The removal of capitalism, led by the working class and with the support of most of the middle layers of society, can create the beginnings of conditions for a genuinely classless society.

This would be a socialist society where, for example, you would not have a higher chance of dying early simply because of where you were born, and where the resources of society would be democratically planned and used for the benefit of all.

Profiting from sweatshop labour

BILLIONAIRE RETAIL tycoon Sir Philip Green is profiting from sweatshop labour. Factories in Mauritius produce clothes for his firm, Arcadia, which owns Topshop, Topman, Burton, Dorothy Perkins and Miss Selfridge.

His Topshop stores are selling the latest brand of Kate Moss clothing made by Asian migrant workers who labour up to 12 hours a day, six days a week, for as little as 20p to 40p an hour. Kate Moss range T-shirts are sold in Topshop for £12.

Green – Britain’s seventh richest person who received a knighthood from Tony Blair – gave Arcadia shareholders a £1.3 billion dividend in 2005 and as he and his wife own 92% of the group, they got £1.17 billion. That’s the biggest amount ever paid out effectively to one person in British corporate history and he paid no tax on it, as his family lives in Monaco part-time with a £20 million yacht and a £16 million private jet.

Two weeks ago he told a reporter, while holidaying off Turkey aboard his luxury yacht, he was “having a marvellous time”. Indeed, this would appear to be the case any time. Earlier this year he spent an estimated £5 million flying 100 friends to his 55th birthday party in the Maldives where they were reportedly entertained by George Michael and Jennifer Lopez.


Wealth:

  • Since 1997 when Blair came to power, the 1,000 richest people in Britain have increased their wealth by 263%.
  • There are 68 billionaires in Britain, treble the number of four years ago.
  • The wealthiest 100 people have £192 billion between them.

Tax:

At least 400 UK-based individuals earn, or are capable of making, £10m a year. But only 65 paid income tax (Evening Standard 21 June 2007). For example, British citizen, Sir Philip Green, (7th in the Sunday Times rich list, worth about £4,900 million) spends just 90 days a year in the country and uses ‘non-resident status’ to avoid tax.

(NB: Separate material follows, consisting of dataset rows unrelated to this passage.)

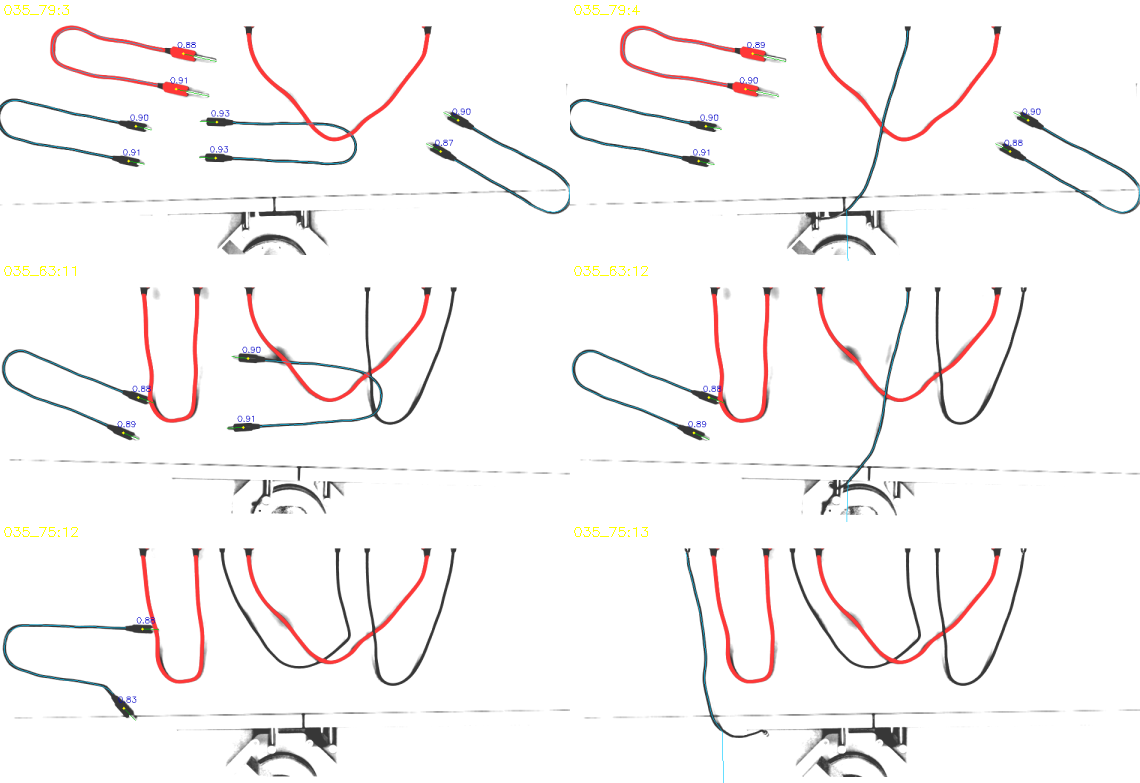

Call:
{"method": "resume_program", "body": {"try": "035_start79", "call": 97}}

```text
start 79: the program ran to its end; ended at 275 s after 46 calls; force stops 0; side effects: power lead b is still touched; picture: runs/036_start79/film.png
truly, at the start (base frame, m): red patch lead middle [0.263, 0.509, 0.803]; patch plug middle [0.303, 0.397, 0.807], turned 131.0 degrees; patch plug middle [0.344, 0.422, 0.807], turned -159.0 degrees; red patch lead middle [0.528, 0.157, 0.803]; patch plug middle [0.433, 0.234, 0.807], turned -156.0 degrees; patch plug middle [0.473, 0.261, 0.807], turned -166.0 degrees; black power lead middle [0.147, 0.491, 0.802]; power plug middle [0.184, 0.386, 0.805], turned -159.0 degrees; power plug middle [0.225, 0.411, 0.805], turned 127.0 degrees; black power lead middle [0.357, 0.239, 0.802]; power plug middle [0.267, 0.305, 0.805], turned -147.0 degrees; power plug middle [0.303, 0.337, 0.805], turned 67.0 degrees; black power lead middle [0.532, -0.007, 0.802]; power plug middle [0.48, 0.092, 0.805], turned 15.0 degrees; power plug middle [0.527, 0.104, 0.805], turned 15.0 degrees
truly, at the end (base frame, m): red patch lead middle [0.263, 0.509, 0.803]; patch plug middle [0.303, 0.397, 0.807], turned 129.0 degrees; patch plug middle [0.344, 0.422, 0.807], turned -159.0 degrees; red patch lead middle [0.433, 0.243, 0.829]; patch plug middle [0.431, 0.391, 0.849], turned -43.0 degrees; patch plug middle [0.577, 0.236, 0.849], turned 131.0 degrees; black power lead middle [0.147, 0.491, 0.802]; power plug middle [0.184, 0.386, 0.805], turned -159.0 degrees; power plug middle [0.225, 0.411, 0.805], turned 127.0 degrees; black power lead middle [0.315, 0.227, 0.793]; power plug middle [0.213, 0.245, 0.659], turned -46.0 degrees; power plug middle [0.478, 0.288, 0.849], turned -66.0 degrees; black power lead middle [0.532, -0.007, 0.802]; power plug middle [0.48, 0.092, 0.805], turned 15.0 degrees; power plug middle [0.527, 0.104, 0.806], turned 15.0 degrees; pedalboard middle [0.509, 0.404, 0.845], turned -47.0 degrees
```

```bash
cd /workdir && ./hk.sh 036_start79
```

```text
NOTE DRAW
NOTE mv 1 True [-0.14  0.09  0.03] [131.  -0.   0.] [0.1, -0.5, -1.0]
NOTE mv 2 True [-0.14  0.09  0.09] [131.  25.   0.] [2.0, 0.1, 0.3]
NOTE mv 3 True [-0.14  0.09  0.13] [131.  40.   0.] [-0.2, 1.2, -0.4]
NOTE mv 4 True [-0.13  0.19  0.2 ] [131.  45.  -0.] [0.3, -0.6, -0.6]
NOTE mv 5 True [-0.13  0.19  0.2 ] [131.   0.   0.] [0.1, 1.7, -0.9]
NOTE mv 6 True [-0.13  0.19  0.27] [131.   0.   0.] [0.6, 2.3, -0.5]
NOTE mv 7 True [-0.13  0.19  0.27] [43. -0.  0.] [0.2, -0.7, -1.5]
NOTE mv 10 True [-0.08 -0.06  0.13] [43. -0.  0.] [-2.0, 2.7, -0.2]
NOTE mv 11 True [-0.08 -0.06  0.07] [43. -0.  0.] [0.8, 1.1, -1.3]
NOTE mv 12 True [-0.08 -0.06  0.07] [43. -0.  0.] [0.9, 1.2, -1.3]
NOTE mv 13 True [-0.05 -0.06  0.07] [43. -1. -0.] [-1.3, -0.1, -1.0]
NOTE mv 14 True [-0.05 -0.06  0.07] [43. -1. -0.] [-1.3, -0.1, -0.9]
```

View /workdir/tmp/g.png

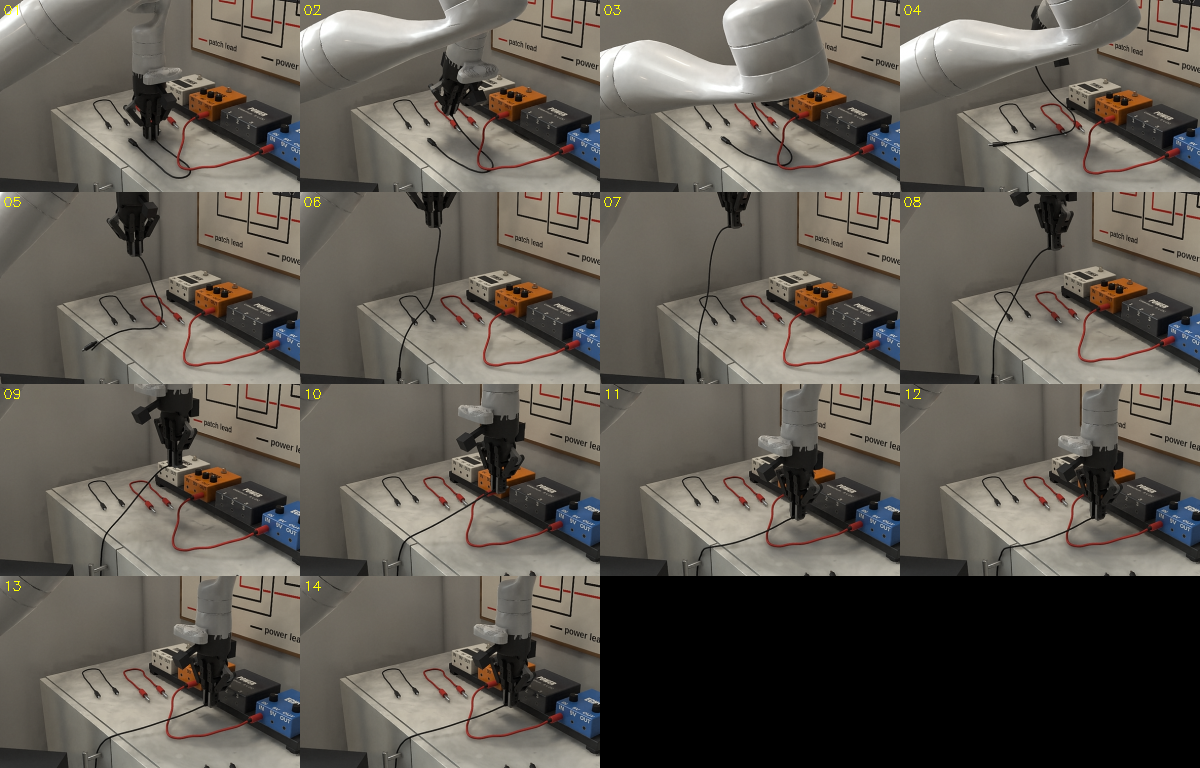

Many of those at the top of the rich list are ‘non-domicile status’, i.e. they live here but are not British citizens, to avoid paying tax.

They include steel boss Lakshmi Mittal, number one on the list with £19,250 million, Roman Abramovich (number two, £10,800 million), the Hinduja brothers (number four, £6,000 million) and the list goes on.


The rich list includes many political donors and “lenders”:

  • Top Tory donor, Robert Edminston, donated £2.1 million.
  • Top Tory lender, Lord Ashcroft, loaned £3.6 million.
  • Top Labour donor Nigel Doughty, donated £505,000.
  • Top Labour lender Sir David Garrard, loaned £2.3 million.